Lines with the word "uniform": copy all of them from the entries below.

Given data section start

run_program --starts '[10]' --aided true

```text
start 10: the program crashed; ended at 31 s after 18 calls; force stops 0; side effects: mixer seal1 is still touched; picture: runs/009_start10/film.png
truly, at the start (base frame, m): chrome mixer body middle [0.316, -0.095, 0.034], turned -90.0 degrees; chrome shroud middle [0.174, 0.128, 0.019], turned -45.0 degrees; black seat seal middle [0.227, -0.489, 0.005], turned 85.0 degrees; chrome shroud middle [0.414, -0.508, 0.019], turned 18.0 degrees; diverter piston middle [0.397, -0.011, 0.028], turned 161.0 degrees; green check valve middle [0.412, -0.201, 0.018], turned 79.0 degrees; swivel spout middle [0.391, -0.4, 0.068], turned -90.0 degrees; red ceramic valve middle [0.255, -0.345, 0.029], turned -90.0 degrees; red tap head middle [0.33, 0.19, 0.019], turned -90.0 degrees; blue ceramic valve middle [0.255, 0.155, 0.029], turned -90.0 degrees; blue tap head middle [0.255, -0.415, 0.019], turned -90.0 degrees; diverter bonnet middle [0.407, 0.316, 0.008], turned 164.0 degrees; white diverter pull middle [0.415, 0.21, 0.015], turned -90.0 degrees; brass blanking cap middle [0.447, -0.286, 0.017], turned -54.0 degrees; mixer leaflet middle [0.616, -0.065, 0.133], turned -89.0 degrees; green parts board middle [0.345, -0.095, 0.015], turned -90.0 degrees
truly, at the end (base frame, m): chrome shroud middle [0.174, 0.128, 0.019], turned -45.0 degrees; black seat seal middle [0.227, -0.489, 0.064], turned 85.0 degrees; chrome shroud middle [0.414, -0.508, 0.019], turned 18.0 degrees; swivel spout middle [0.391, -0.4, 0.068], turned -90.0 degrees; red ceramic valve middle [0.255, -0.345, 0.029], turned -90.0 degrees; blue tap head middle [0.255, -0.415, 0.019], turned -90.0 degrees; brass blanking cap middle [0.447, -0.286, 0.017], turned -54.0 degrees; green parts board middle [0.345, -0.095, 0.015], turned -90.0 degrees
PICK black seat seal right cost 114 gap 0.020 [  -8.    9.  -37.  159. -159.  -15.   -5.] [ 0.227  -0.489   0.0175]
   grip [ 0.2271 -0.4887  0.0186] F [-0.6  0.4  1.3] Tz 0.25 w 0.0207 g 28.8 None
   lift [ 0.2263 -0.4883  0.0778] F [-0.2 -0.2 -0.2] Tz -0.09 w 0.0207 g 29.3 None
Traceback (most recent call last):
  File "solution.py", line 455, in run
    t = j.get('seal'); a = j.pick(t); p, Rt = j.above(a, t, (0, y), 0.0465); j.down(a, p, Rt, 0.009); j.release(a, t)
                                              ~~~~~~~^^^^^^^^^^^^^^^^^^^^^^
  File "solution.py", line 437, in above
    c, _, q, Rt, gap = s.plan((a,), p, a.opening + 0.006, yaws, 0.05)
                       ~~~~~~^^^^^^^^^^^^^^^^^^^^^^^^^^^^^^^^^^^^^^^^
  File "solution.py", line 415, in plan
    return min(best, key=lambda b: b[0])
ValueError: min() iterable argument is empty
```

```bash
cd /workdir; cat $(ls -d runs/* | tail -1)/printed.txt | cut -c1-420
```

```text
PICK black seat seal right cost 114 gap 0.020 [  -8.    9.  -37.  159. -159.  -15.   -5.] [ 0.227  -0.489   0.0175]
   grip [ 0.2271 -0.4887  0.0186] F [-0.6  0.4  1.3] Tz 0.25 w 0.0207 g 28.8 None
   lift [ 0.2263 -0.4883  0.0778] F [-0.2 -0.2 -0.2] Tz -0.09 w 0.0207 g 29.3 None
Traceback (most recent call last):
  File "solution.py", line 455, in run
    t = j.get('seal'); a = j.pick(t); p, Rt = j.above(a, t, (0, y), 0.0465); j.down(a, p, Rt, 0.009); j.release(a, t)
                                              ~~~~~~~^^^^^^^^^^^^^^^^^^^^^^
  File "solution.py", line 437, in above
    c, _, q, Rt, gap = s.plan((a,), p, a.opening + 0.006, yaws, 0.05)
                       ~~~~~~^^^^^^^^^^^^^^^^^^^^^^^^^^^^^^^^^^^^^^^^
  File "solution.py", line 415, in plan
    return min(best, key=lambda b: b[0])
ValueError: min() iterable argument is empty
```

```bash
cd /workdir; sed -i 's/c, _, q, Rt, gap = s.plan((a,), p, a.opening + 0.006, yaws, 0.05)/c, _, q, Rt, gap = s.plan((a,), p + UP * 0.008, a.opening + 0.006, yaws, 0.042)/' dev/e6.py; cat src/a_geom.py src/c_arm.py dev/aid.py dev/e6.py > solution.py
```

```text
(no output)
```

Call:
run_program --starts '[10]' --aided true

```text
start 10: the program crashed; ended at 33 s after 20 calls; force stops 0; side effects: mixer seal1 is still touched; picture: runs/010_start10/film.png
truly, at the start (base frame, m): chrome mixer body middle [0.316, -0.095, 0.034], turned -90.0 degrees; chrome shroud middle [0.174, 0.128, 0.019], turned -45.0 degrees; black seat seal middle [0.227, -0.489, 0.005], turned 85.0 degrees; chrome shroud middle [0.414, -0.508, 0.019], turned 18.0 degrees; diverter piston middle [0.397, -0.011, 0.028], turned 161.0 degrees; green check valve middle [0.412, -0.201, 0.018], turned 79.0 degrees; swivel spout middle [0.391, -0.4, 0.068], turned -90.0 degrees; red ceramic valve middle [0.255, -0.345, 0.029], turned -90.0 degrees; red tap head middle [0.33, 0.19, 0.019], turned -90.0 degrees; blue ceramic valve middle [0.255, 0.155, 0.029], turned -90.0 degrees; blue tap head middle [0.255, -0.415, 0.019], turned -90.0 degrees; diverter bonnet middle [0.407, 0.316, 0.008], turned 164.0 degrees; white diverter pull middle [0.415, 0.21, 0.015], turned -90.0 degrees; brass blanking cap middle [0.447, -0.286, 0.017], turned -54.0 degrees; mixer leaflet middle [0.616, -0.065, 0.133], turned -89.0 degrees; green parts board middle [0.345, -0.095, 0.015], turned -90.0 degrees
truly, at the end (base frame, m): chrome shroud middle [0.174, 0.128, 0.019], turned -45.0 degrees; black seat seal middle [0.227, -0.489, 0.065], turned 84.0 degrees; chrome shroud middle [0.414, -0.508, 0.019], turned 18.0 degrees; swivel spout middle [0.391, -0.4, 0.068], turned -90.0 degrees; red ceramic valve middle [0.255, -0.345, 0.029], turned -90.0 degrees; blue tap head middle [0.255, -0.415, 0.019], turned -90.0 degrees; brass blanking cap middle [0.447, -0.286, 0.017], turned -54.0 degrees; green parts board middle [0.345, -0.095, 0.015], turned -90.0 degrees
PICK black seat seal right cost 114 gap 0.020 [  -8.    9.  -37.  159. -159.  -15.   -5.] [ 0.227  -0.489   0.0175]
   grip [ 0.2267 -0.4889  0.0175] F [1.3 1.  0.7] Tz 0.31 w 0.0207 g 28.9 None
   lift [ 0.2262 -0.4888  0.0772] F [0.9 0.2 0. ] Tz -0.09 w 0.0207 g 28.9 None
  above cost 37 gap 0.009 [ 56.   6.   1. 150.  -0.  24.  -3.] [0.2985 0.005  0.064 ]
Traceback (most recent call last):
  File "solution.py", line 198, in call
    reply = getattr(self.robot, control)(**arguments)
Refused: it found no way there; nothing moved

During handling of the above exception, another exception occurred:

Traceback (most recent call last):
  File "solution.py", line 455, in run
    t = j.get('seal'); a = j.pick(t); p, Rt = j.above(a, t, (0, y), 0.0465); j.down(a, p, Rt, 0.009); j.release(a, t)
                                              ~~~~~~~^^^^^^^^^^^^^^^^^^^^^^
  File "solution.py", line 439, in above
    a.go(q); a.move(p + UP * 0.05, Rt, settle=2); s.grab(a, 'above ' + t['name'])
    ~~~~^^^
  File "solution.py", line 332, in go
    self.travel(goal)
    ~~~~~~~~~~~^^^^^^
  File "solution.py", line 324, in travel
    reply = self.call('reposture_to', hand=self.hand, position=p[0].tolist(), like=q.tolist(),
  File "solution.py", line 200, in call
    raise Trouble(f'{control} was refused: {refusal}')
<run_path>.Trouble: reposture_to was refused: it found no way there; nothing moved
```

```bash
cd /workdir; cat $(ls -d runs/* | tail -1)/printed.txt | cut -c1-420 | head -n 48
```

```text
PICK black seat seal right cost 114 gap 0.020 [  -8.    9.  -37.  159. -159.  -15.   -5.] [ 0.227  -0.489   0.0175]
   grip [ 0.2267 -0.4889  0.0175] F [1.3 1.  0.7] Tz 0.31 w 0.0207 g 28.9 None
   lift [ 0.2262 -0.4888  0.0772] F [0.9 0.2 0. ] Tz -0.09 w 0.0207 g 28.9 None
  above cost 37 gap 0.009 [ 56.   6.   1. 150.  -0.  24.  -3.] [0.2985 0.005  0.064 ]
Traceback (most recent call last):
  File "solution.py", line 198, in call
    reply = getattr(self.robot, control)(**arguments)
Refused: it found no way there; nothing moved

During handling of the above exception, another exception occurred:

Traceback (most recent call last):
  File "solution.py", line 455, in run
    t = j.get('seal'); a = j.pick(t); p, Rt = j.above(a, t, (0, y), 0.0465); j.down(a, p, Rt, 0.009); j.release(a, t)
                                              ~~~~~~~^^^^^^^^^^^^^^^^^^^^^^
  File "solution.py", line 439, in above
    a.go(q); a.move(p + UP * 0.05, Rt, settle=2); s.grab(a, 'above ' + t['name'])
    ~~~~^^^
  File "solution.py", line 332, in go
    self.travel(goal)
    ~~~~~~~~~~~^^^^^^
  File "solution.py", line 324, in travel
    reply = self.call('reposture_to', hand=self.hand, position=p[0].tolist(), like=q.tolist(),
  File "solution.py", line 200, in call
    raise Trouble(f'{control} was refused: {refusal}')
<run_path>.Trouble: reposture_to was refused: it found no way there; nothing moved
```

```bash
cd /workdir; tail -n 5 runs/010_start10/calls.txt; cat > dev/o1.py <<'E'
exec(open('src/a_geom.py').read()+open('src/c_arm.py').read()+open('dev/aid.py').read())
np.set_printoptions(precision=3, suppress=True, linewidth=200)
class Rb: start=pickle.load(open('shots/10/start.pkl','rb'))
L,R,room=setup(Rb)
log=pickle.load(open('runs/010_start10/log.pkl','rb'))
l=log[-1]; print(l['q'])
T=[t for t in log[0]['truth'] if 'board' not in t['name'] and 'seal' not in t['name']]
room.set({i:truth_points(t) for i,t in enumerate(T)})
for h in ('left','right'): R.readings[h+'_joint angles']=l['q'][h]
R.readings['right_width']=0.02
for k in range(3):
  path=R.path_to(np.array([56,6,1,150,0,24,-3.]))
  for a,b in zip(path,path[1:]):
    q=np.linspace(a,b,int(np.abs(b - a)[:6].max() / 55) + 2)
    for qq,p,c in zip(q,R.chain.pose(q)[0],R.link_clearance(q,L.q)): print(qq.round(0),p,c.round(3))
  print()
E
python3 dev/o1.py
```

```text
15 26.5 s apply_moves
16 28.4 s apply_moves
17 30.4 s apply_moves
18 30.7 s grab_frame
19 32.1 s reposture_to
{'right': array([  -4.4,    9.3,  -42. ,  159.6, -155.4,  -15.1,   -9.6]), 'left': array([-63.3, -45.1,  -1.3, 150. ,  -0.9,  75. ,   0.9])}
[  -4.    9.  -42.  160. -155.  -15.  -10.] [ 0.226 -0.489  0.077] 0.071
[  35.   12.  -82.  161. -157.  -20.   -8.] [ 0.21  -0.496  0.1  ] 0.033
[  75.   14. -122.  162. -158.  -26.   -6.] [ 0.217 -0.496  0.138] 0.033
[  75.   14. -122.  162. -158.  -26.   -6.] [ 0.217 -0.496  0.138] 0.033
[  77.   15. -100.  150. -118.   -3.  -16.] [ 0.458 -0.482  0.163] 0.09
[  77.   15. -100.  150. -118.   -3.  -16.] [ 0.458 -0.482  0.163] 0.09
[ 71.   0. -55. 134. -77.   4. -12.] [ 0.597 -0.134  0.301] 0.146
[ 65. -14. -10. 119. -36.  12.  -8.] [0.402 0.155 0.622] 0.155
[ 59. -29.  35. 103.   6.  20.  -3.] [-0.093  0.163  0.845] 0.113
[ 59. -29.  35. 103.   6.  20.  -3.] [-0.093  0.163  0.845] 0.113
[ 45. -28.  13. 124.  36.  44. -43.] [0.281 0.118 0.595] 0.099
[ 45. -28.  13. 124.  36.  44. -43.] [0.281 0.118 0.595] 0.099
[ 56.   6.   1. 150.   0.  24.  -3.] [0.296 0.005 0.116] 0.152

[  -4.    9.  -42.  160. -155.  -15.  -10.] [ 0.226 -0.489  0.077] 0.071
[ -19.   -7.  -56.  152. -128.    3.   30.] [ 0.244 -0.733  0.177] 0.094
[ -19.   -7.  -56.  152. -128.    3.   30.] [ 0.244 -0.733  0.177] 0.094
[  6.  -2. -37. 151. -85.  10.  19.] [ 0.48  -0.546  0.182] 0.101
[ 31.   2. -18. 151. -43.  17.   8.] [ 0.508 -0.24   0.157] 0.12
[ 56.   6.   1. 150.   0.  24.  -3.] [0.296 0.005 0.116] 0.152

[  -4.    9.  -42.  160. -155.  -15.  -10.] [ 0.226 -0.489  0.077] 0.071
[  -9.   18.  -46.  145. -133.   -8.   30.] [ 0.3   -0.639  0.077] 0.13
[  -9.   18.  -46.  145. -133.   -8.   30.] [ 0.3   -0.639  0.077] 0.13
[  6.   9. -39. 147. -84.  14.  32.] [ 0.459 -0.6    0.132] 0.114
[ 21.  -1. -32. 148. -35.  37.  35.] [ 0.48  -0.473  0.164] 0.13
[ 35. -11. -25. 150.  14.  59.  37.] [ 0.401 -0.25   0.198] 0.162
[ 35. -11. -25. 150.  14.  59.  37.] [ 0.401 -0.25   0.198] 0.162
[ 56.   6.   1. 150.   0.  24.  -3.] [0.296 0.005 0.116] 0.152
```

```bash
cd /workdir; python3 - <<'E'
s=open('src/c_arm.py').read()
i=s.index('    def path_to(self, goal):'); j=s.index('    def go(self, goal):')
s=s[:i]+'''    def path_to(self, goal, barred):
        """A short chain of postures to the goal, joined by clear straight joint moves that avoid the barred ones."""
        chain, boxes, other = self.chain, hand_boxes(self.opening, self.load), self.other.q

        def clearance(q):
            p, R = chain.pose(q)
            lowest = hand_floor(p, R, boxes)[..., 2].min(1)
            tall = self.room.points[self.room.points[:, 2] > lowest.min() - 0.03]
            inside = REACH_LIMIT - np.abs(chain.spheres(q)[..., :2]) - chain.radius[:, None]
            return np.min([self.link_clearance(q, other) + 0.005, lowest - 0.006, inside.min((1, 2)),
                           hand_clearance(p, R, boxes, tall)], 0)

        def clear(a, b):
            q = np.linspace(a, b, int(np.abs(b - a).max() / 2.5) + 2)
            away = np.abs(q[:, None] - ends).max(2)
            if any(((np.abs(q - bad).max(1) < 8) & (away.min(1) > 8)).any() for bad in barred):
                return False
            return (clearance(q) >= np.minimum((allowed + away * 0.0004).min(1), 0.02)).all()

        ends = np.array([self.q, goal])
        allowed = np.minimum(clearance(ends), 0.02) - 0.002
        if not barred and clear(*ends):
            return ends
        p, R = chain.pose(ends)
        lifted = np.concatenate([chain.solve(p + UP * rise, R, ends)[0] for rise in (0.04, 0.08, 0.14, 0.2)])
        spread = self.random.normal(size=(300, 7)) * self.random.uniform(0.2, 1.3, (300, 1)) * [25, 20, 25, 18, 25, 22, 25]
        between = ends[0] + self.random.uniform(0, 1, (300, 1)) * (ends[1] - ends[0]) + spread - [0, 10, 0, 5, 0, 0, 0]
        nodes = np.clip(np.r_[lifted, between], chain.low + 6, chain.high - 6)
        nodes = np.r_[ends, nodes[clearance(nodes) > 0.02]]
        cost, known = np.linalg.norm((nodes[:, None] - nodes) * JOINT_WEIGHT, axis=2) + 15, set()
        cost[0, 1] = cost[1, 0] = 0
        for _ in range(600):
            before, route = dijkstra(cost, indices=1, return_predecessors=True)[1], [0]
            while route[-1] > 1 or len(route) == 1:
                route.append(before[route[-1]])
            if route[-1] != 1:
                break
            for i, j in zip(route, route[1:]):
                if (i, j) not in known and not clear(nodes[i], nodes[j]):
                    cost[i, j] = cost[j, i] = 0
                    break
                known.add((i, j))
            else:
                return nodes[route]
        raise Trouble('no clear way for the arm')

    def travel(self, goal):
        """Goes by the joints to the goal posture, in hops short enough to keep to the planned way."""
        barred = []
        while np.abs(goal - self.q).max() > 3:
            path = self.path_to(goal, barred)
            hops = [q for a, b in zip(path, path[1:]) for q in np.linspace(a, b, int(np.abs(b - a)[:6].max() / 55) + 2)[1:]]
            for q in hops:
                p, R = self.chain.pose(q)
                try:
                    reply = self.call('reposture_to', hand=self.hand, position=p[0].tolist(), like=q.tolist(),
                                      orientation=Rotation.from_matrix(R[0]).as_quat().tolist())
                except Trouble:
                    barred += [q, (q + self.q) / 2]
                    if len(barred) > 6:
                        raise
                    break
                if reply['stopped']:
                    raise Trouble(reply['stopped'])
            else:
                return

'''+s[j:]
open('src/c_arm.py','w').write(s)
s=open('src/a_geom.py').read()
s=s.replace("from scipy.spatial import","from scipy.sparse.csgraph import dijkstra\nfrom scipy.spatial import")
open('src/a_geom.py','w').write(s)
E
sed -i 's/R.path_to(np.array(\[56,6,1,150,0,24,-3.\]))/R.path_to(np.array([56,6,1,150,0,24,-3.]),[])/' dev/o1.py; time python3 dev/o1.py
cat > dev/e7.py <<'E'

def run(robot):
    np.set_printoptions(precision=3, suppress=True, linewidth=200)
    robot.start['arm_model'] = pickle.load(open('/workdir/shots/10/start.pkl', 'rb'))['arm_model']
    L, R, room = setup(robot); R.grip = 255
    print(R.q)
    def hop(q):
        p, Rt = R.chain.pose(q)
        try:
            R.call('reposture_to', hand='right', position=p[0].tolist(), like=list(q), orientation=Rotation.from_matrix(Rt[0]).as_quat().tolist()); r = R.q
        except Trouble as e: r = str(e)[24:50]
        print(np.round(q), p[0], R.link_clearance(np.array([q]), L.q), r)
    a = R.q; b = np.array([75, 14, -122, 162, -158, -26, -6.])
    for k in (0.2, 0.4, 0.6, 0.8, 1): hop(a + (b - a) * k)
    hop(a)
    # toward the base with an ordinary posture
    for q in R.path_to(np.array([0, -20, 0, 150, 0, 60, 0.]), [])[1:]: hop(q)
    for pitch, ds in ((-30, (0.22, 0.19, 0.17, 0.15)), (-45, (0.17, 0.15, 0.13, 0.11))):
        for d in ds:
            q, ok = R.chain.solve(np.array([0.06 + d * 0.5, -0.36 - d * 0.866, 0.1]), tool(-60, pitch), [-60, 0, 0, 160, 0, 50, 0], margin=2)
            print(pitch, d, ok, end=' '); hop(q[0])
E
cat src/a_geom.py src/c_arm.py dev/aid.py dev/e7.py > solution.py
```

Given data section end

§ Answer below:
        spread = self.random.normal(size=(300, 7)) * self.random.uniform(0.2, 1.3, (300, 1)) * [25, 20, 25, 18, 25, 22, 25]
        between = ends[0] + self.random.uniform(0, 1, (300, 1)) * (ends[1] - ends[0]) + spread - [0, 10, 0, 5, 0, 0, 0]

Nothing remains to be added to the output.